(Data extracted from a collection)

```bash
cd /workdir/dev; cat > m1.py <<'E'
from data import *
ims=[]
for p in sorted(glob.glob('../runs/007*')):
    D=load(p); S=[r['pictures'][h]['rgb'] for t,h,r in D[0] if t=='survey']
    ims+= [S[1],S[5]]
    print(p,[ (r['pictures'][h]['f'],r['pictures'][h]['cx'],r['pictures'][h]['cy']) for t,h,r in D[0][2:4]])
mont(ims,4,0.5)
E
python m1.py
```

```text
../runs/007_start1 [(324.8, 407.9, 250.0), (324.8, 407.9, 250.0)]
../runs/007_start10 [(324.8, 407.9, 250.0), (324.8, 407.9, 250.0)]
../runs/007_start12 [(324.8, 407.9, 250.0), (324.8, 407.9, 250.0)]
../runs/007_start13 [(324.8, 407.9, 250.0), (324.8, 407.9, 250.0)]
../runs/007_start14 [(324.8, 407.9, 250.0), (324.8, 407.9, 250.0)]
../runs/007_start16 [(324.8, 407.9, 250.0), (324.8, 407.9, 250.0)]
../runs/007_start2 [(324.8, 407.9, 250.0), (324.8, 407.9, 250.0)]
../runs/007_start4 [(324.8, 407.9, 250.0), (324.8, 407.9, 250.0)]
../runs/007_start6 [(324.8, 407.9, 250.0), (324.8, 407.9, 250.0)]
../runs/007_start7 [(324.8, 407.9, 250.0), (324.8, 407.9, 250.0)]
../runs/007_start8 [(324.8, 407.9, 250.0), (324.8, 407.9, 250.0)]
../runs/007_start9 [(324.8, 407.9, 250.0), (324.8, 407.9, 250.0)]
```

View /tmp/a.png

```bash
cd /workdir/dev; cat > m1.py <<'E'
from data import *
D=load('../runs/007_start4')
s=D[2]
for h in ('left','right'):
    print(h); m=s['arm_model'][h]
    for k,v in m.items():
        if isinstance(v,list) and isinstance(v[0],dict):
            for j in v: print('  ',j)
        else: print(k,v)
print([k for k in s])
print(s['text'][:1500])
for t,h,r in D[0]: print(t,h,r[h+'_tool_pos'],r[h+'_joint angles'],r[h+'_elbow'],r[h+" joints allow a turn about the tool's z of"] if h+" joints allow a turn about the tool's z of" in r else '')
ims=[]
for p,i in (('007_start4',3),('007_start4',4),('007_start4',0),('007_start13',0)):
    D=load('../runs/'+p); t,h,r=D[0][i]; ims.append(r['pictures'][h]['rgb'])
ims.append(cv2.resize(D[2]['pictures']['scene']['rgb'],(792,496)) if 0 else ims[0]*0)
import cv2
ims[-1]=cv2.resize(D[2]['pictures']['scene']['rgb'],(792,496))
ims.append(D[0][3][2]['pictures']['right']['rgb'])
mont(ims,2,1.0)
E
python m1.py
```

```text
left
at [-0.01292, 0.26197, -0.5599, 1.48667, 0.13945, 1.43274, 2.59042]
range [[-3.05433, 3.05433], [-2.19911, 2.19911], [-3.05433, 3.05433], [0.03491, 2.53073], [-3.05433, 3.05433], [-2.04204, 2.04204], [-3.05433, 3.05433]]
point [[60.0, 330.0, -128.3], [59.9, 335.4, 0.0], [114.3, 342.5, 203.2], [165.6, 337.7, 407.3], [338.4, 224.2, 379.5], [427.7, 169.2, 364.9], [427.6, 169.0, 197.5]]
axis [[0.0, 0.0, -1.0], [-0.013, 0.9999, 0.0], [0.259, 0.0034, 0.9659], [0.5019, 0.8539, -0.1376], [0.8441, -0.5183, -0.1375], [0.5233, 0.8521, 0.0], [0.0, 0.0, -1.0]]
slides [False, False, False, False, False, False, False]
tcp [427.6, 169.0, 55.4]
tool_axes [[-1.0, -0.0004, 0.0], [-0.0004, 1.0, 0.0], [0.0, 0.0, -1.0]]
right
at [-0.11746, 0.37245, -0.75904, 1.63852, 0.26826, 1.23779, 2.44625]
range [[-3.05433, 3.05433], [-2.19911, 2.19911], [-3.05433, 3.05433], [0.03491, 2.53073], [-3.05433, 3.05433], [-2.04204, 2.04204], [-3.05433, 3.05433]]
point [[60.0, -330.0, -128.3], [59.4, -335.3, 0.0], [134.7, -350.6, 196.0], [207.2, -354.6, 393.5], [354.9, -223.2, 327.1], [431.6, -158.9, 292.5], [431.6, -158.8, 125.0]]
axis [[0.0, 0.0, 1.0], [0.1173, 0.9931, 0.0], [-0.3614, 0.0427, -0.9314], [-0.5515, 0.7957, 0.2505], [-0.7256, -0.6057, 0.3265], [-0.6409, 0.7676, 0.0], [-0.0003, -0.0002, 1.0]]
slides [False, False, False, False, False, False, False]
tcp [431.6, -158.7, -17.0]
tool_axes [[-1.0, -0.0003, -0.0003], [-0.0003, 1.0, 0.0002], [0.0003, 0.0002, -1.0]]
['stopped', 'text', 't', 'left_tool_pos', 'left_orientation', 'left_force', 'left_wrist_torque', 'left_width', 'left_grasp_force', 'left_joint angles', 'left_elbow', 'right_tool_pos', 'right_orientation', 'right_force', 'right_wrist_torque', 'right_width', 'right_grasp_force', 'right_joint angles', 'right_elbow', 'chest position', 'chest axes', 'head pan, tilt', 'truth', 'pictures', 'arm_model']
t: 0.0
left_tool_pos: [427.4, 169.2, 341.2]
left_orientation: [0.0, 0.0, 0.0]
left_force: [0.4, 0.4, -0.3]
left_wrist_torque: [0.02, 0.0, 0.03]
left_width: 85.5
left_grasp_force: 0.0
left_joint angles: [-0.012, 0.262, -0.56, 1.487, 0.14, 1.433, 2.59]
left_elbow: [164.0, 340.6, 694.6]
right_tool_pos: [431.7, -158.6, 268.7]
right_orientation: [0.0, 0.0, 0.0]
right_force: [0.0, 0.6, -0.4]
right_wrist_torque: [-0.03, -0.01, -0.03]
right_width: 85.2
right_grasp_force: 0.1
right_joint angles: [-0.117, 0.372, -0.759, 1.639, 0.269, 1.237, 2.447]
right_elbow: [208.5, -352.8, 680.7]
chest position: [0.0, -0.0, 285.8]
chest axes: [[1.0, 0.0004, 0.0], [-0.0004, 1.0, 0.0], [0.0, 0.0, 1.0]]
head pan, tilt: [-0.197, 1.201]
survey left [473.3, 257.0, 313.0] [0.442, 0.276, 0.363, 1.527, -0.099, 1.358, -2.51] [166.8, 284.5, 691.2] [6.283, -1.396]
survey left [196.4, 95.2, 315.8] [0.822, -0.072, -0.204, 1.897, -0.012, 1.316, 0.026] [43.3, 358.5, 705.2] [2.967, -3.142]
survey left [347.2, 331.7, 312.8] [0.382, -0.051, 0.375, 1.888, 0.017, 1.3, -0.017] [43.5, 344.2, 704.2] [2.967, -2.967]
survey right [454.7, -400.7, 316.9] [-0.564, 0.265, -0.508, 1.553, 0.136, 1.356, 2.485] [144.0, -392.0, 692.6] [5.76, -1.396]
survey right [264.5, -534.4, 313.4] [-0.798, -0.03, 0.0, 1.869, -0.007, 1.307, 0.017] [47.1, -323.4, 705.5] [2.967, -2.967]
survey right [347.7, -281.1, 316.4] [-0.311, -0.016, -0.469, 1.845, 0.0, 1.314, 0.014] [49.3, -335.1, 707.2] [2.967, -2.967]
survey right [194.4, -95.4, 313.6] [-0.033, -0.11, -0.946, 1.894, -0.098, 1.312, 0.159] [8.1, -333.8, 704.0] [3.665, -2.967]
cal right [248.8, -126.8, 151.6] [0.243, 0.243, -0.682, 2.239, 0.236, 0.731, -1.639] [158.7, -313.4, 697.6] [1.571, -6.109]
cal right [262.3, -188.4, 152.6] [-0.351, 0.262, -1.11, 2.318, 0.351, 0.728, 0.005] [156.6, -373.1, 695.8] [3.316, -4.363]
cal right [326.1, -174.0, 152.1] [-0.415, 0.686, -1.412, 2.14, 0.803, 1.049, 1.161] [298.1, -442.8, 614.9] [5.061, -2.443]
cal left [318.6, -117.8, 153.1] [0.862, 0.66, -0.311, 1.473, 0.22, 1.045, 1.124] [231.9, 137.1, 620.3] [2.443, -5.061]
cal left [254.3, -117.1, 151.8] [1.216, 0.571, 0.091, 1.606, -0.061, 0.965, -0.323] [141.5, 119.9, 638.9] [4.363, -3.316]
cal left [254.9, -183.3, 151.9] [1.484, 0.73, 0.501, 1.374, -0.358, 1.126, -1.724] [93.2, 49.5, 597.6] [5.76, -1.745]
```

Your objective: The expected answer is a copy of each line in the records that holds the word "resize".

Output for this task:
ims.append(cv2.resize(D[2]['pictures']['scene']['rgb'],(792,496)) if 0 else ims[0]*0)
ims[-1]=cv2.resize(D[2]['pictures']['scene']['rgb'],(792,496))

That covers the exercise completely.